You're right of course and a good point. G-10 has excellent weathering but will eventually (ten years) exhibit the effects of the elements. I think a couple of sprayed coats of UV type polyurethane would be a good idea for the whole stator.

[willib]

SamoaPower have you got any pix of your varible pitch hub?

i've been waiting ? lol

[SparWeb]

Funny, I've though about roughly the same thing, myself.  I've considered several ways to force air to move through the air gap between stator and rotor on my machine.  I agree that putting vanes on the inner radius of the magnet rotor will cause air to flow outward; if they're curved that will help.  But where does the air come from?  There are two possibilities:

a) Since most air-gap alternators have two gaps, one on each face of the stator, air could be sucked in on one face (the front face), and blown out on the other face.  Unfortunately, I don't think it would be easy to compel air outside the stator to flow into the gap in the first place.

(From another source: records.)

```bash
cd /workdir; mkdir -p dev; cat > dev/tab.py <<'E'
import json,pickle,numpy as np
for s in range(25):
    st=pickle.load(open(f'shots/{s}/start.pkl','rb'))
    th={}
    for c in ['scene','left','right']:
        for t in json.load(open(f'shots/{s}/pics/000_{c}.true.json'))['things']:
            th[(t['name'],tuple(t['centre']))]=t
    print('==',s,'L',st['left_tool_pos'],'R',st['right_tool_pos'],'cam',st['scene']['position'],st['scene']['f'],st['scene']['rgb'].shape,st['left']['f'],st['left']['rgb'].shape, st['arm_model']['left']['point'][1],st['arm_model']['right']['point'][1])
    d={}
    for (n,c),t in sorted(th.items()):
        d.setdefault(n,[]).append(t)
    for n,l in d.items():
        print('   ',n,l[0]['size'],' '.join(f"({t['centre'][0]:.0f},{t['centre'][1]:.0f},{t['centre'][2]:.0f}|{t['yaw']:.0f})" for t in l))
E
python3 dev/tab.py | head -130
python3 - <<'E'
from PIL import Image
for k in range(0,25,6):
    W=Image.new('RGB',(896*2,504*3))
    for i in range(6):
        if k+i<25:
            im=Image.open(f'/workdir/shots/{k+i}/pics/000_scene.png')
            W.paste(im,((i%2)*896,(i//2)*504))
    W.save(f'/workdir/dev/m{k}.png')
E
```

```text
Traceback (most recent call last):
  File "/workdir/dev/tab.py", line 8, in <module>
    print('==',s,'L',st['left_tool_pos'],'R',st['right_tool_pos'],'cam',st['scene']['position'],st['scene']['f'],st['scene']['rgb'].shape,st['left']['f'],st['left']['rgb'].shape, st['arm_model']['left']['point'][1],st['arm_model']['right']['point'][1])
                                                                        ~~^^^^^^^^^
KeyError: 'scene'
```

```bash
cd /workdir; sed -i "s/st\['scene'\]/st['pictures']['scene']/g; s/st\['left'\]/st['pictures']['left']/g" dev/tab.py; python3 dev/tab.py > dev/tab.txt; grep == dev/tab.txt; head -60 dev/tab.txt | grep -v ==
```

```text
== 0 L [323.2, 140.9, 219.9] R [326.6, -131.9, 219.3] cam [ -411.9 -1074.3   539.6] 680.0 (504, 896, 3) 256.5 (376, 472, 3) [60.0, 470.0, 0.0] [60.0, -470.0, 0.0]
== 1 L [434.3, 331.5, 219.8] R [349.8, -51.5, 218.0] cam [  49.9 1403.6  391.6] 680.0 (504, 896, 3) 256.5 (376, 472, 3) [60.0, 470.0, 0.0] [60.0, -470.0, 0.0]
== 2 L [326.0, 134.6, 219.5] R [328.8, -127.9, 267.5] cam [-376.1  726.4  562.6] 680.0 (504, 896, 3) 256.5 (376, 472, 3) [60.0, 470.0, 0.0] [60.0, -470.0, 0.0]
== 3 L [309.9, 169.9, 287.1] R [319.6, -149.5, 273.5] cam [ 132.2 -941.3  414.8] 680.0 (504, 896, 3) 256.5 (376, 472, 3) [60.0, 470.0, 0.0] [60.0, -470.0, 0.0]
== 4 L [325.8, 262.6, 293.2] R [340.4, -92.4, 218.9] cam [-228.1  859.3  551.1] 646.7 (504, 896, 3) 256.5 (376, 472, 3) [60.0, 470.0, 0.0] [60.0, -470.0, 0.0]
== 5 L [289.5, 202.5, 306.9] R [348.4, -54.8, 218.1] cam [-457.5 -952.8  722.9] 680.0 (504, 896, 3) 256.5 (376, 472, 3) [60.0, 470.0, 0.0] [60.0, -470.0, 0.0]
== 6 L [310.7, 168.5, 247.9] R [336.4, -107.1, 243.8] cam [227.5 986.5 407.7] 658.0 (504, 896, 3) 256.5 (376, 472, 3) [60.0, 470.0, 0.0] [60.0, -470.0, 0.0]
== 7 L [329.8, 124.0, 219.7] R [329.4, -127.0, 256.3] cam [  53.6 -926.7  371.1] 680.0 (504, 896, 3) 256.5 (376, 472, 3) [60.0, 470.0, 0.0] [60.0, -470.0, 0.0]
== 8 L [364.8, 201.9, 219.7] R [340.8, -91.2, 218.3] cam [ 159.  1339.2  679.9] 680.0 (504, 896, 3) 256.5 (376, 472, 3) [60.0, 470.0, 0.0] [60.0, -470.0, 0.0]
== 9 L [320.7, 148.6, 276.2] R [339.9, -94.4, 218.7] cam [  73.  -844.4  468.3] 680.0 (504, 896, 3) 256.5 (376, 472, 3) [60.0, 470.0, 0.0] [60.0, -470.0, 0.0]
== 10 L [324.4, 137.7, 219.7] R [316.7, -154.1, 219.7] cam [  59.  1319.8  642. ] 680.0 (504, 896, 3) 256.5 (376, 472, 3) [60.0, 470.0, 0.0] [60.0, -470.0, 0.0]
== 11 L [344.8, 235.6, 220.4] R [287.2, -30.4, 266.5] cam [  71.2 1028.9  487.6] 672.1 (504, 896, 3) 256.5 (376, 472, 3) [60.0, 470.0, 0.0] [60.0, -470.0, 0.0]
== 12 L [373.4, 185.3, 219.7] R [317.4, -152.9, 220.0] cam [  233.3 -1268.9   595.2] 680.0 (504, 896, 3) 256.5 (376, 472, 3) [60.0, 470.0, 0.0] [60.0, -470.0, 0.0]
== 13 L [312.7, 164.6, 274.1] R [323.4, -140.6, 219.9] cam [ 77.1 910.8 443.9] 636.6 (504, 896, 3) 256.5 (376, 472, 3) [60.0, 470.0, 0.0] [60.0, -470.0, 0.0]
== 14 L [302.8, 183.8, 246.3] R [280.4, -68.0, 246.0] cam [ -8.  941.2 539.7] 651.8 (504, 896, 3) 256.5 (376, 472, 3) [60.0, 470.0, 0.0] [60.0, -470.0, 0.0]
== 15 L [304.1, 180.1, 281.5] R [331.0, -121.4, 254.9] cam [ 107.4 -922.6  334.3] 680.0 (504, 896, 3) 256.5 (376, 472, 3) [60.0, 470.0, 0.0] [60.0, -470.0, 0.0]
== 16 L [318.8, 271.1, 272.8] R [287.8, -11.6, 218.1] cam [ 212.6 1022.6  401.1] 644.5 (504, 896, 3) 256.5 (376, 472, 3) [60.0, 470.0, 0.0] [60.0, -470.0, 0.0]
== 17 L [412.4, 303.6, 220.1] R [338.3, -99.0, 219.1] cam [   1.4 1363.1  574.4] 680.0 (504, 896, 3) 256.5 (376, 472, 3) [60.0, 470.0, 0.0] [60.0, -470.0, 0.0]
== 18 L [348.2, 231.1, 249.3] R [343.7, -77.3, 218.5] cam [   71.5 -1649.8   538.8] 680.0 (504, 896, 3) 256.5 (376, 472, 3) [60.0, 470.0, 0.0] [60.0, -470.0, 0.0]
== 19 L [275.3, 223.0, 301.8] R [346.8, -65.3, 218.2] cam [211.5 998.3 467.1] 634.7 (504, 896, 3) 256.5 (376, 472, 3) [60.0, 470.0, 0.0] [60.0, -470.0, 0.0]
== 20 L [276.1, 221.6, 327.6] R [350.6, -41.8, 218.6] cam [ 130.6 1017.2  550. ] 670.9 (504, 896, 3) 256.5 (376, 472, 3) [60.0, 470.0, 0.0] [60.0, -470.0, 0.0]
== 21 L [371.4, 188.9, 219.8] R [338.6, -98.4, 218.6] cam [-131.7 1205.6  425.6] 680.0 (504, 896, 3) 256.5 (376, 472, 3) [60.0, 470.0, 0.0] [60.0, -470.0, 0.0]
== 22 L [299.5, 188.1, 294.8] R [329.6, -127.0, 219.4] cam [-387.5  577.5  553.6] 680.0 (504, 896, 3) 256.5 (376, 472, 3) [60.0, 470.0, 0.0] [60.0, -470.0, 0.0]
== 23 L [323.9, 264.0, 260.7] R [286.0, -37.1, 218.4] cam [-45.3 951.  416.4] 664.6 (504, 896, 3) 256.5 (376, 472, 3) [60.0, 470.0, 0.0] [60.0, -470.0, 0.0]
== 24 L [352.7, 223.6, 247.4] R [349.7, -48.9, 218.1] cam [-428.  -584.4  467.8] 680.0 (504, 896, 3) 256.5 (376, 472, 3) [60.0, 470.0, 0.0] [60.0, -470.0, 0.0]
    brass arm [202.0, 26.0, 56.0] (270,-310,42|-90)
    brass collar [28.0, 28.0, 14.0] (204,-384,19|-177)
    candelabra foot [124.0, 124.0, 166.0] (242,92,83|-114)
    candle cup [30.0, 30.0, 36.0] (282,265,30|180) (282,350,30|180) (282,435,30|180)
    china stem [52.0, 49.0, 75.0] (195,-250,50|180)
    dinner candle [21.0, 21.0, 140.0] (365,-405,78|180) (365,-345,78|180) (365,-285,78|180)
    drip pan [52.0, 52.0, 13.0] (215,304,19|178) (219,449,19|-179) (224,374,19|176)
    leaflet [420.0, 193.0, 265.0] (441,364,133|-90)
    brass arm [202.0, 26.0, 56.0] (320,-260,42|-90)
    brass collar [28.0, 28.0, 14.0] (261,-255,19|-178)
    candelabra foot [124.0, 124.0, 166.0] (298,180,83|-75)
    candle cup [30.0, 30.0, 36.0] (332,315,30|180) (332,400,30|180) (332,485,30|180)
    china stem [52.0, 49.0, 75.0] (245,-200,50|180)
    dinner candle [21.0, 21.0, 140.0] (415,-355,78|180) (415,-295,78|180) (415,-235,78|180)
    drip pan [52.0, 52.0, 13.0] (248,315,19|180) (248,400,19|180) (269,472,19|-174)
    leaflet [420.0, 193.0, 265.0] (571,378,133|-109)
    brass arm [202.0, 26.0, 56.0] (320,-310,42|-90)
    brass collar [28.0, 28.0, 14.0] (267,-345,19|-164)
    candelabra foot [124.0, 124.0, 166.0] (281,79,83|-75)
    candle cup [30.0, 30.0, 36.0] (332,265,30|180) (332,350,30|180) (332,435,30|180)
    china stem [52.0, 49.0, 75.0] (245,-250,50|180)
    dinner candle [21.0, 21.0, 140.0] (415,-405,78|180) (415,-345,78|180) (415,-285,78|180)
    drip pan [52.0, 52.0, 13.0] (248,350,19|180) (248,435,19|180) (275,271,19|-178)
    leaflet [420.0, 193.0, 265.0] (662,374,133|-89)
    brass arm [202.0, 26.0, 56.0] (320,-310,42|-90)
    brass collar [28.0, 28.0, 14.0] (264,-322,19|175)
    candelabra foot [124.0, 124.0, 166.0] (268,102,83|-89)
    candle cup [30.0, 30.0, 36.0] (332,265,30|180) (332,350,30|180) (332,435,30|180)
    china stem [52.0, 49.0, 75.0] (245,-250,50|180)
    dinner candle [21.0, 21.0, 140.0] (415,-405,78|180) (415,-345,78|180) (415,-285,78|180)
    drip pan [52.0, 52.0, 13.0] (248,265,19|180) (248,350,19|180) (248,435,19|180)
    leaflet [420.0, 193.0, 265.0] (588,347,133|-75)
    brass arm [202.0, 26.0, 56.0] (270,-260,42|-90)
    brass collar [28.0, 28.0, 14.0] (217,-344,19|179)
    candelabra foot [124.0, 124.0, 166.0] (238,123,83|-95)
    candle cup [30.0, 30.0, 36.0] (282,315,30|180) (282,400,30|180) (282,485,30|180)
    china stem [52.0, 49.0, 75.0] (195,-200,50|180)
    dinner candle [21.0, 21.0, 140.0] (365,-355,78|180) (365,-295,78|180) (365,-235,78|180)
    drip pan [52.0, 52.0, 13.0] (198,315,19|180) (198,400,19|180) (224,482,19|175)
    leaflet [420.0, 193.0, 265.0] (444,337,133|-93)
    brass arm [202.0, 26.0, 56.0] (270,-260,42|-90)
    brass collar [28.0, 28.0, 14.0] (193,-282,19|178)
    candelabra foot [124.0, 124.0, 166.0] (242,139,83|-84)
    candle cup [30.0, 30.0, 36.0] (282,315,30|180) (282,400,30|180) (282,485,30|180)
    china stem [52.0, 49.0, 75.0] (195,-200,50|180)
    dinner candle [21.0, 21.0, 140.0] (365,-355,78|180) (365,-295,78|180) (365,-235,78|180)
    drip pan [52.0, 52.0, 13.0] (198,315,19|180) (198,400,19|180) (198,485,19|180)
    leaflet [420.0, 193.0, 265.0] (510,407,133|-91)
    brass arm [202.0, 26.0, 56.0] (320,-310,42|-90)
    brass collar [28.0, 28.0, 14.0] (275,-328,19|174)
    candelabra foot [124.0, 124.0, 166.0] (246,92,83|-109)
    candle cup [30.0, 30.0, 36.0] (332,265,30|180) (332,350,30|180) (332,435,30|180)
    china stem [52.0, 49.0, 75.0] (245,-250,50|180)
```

b) Air can come in from the front of the hub.  Usually, I see rotor faces that are closed disks, but in some configurations, they don't have to be.  If air can enter the area at the center of the stator, as a "plenum" so to speak, it can be ejected radially by the vanes on the rotors.  Get the air around the hub, the blades and through the front rotor disk, and you may have a self-cooling alternator.

[spinner]

just a thought on center-hole venting, if i may:

it snows around here (and sleets too) in the winter.........ice/snow have a nasty habit of finding their way into openings,then expanding/thawing etc

just a thought

thanx

spinner

[electrondady1]

i would imagine  any impeller induced forced  air cooling system  would only be required at higher rpm. at those speeds it would brobably not require much in order to presserise the central cavity.  something scoopish. or on the other hand sonething that forms low pressure and draws air in.  

[SamoaPower]

willib,

Still haven't got it back from the metal spraying shop. Seems their giant compressor broke down and is awaiting parts. They say it could be another month of so. This kind of thing happens often on this island.